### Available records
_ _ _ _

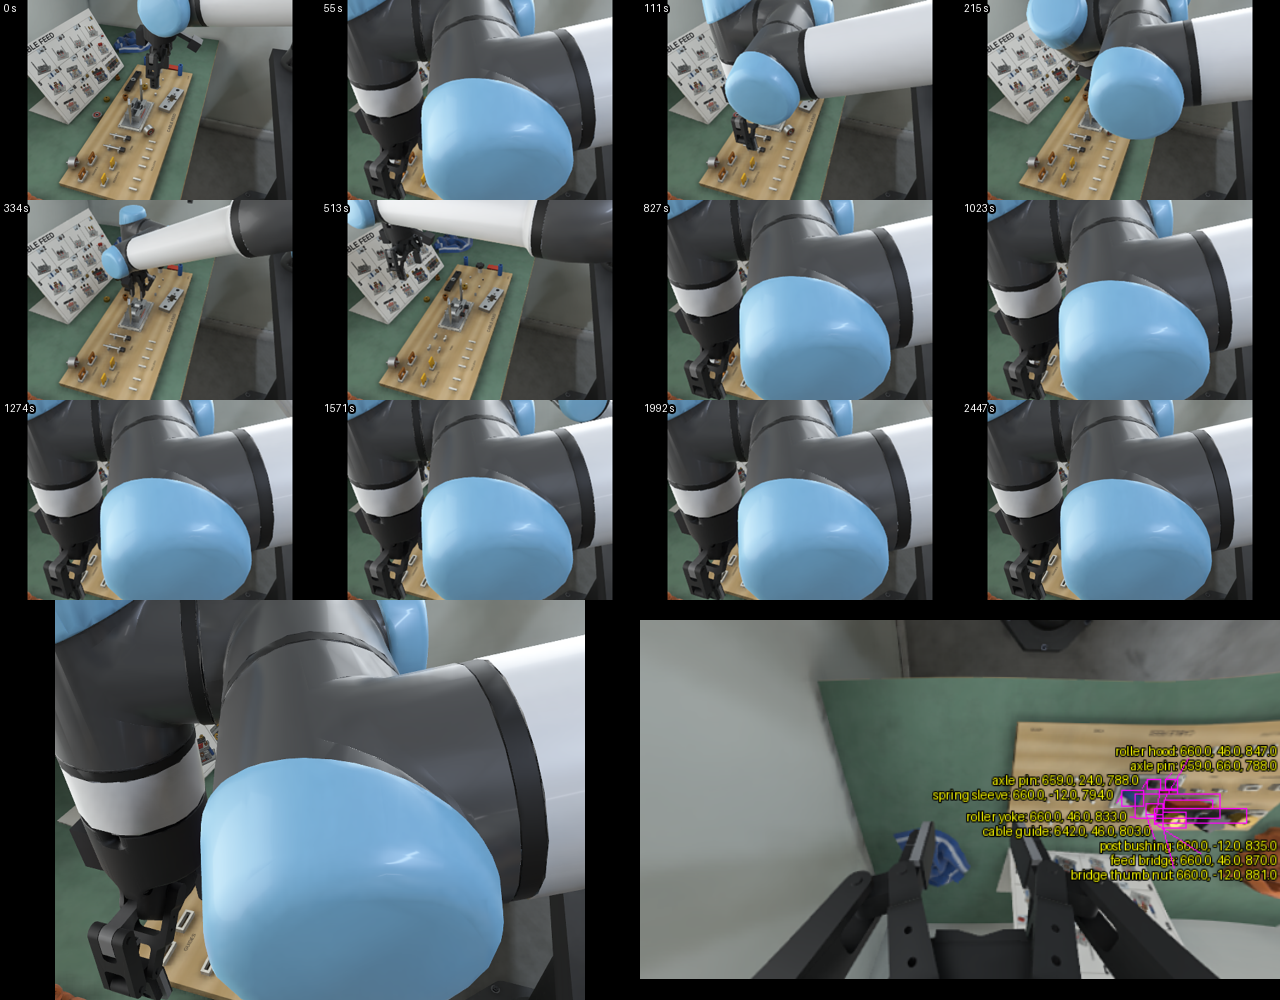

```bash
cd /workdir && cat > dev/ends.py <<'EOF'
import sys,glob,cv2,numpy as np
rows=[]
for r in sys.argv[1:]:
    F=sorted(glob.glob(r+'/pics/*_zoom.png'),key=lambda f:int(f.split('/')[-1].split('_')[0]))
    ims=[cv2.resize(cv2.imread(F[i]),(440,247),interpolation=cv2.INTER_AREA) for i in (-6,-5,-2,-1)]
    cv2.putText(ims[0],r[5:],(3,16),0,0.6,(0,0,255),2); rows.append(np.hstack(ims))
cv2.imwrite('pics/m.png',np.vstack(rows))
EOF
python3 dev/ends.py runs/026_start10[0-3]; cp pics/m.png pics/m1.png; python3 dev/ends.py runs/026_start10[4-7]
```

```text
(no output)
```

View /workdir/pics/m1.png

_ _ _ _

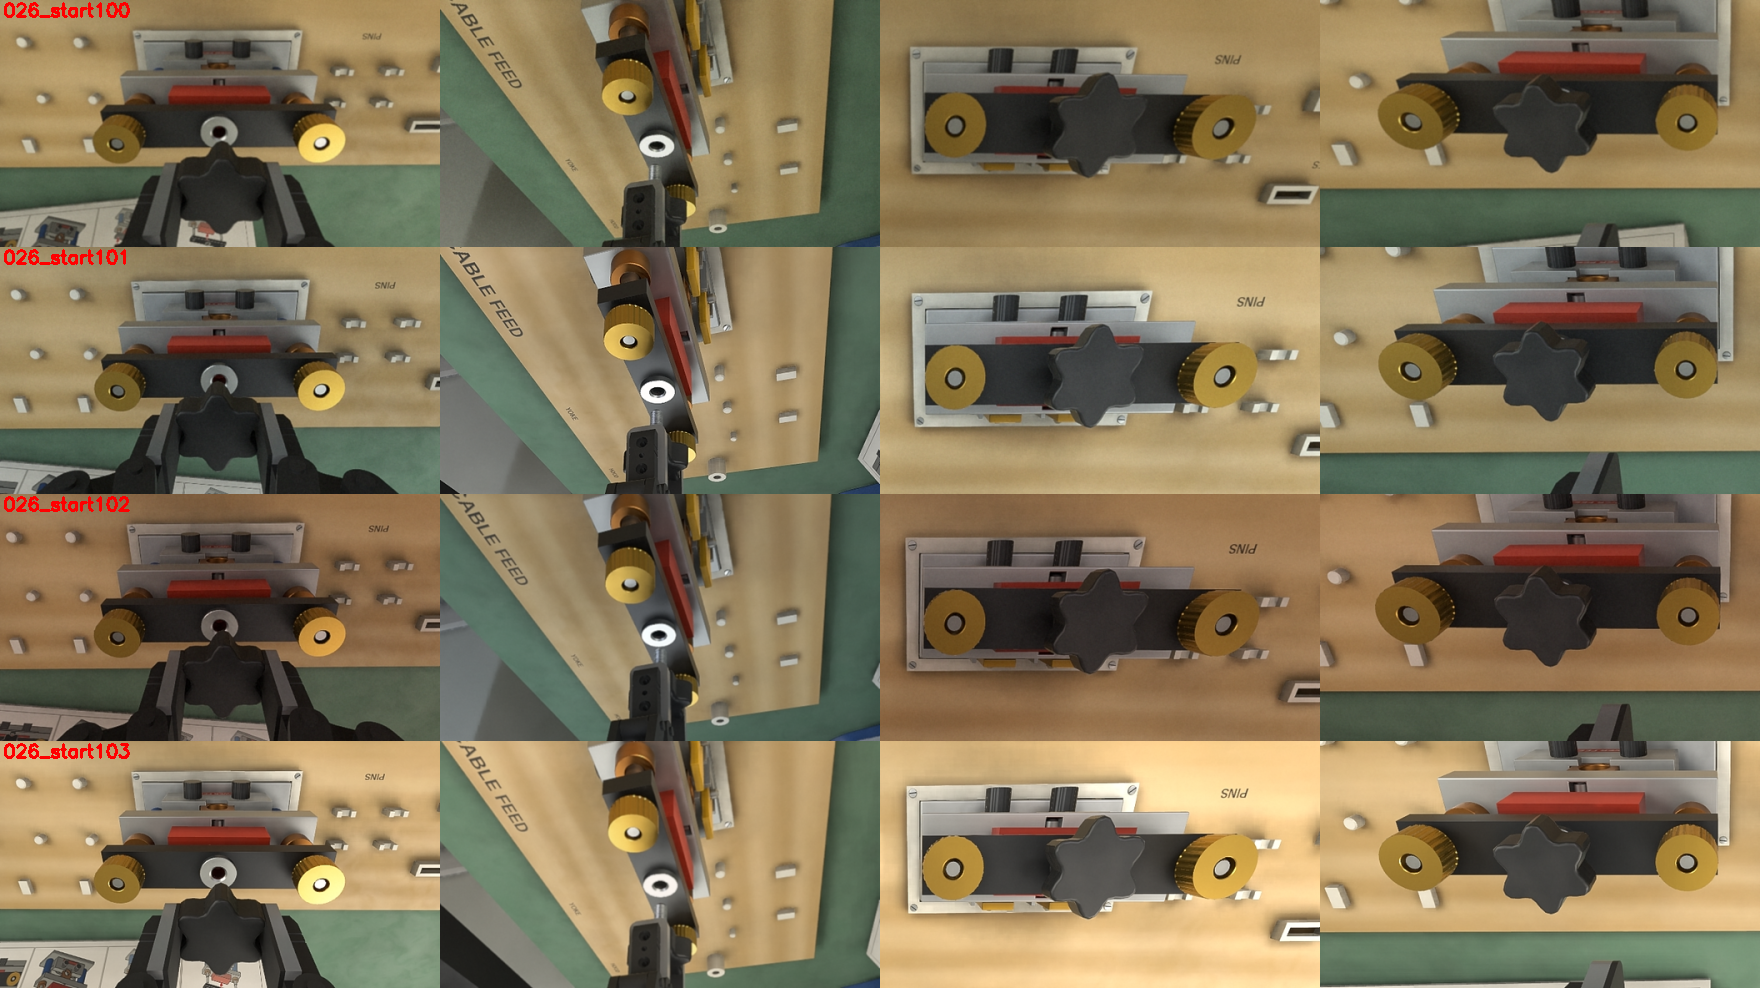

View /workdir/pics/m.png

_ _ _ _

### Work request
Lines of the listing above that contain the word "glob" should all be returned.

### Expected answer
import sys,glob,cv2,numpy as np
    F=sorted(glob.glob(r+'/pics/*_zoom.png'),key=lambda f:int(f.split('/')[-1].split('_')[0]))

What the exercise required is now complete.